侍人要来收走银盘,宋婉看着还没怎么吃的那道鱼,摆了摆手道:“先别收,珩澜,你尝过这个菜了吗?你刚才都没吃。”
“可好吃了,酸甜酸甜的,真的有特色。”她说着,便拣起一块花白的鱼肉递到他唇边,眼睛亮亮的看着他,“尝尝呀。”
沈湛眉头微微蹙起,其实他已许久不吃海鲜水产,总觉得此类东西腥气,且寒凉,可看着她乐意跟他分享的样子,他实在不忍拂了她的意,便张开嘴。
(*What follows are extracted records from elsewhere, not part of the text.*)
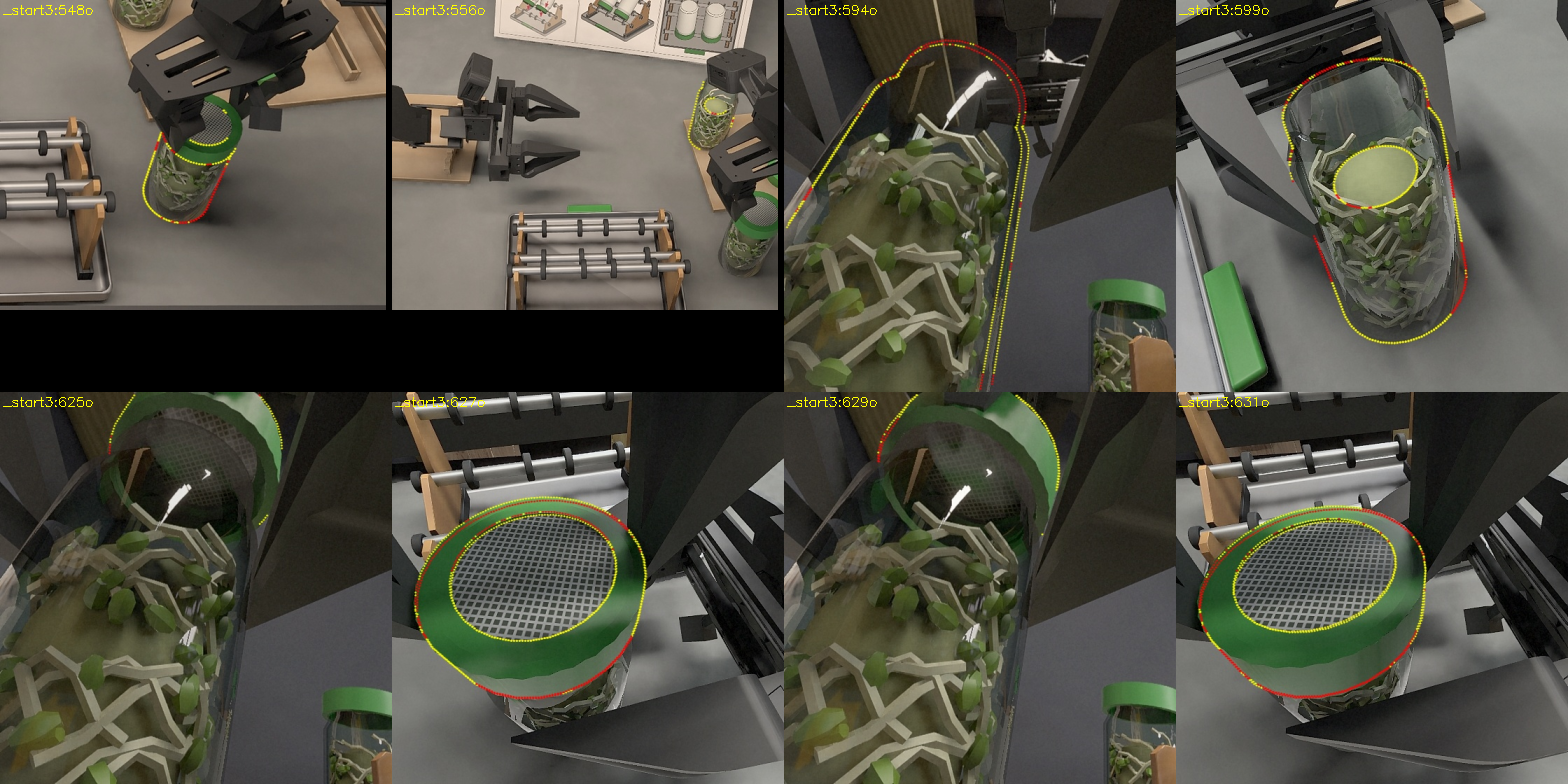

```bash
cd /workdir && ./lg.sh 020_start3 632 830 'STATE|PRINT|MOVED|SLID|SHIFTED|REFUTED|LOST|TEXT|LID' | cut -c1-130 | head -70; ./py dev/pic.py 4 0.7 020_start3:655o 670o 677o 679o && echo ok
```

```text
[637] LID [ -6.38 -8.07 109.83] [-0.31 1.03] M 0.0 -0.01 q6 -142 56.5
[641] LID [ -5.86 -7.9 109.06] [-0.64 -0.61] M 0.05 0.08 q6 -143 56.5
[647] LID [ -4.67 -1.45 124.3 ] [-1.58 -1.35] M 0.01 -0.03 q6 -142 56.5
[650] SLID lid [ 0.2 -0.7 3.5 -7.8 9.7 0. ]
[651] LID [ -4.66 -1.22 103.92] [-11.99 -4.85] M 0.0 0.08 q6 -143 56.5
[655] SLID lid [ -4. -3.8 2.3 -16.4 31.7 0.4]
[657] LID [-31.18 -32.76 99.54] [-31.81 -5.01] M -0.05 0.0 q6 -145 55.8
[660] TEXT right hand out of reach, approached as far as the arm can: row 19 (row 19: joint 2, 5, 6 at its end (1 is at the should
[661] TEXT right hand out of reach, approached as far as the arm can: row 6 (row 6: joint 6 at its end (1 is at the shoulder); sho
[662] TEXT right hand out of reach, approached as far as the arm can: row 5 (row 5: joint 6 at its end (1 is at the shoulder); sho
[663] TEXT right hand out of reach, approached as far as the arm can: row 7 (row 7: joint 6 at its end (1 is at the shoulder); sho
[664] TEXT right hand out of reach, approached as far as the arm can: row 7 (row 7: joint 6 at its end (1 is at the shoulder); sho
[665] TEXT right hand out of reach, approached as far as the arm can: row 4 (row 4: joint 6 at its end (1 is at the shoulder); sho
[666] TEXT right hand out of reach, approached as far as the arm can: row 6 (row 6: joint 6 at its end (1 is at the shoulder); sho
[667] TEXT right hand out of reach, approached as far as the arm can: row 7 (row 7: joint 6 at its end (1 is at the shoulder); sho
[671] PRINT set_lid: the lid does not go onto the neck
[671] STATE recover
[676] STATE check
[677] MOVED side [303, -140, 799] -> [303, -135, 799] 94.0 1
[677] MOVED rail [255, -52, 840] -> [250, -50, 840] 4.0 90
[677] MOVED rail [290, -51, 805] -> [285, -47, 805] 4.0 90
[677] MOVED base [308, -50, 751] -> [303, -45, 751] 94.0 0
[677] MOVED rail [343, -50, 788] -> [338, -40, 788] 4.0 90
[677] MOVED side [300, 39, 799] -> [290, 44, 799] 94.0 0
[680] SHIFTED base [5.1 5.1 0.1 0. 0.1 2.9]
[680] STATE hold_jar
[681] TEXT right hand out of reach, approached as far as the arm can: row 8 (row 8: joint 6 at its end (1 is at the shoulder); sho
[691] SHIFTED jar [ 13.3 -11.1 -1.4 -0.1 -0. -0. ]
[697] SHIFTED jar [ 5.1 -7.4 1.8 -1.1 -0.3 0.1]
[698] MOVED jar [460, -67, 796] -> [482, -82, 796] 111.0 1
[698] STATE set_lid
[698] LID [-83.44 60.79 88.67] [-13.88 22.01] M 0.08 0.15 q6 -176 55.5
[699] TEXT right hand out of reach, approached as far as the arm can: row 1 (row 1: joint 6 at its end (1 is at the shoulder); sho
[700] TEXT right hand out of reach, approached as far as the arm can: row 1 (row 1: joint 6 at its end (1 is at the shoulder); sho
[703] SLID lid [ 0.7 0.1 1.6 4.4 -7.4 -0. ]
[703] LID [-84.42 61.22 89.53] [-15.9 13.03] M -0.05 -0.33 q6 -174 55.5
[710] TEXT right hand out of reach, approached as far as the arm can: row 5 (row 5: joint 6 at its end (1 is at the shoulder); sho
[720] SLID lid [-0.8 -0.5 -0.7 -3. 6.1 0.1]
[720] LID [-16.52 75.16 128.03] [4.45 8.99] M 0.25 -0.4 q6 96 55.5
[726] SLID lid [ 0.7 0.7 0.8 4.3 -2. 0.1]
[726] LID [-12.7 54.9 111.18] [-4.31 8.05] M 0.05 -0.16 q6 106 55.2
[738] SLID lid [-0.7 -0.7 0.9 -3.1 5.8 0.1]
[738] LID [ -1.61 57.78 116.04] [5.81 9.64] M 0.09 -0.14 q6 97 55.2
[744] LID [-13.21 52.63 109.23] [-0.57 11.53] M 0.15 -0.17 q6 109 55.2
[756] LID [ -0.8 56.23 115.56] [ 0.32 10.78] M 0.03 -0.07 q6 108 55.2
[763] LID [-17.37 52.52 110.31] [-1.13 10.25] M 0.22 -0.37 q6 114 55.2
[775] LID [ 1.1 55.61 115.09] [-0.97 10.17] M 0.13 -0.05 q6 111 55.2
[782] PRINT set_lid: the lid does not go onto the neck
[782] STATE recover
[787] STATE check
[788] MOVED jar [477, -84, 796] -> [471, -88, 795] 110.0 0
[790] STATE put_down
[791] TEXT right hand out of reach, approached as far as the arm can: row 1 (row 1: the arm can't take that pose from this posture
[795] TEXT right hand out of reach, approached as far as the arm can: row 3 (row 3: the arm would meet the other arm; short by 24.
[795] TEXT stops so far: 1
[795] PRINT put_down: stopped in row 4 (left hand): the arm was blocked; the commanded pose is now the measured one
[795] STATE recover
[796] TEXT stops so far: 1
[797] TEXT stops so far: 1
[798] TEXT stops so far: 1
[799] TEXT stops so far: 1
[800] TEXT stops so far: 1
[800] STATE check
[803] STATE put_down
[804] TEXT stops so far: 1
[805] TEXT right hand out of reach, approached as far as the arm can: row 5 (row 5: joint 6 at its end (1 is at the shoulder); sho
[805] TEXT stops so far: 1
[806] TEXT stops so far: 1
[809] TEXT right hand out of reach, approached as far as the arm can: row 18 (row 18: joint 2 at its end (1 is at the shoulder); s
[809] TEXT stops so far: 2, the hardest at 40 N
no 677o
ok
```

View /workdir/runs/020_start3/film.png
“世子,这鱼有些凉了,奴才去热一热或者再上一道吧。”
“不必。”沈湛道,而后嚼了嚼她精挑细选的那块鱼肉。
鱼肉入口,没有刺,因为有些凉了,那腥气更甚,愈显肥腻恶心。
“好吃吧?”她眼巴巴地问。
“嗯。”他蹙着眉,苍白的脸上却带着淡淡的笑意,勉强道,“酸甜可口,肥而不腻。”
她高兴极了,像是得到奖赏的孩子,又拣了一筷子喂到他嘴边,“那再吃一口。”
沈湛讷讷道:“……味美也不可贪多。”
“那你刚才就是骗我好吃。”宋婉不悦道,“我不高兴啦!”
这样的娇柔语气,明明是生气却有种撒娇的意味。
沈湛顺从地张开了嘴。
吃完饭后便回了营地,这夜,沈湛并未再与她行房,宋婉想,像沈湛这样精细喜洁的人,昨夜若不是乍见之欢难以抑制,这样简陋逼仄的地方他定是下不去那啥的。
一排排的火把熄了大半,只留了江边的一排,和营帐外足以照明的几个。
流民也安置了大部分,营帐周围不再围得都是人了。
周遭很安静,沈湛的呼吸声沉重而缓慢,让人听着心都揪起,有一种下一声就上不来的感觉。
宋婉于黑暗中睁着眼睛,静静等待着什么。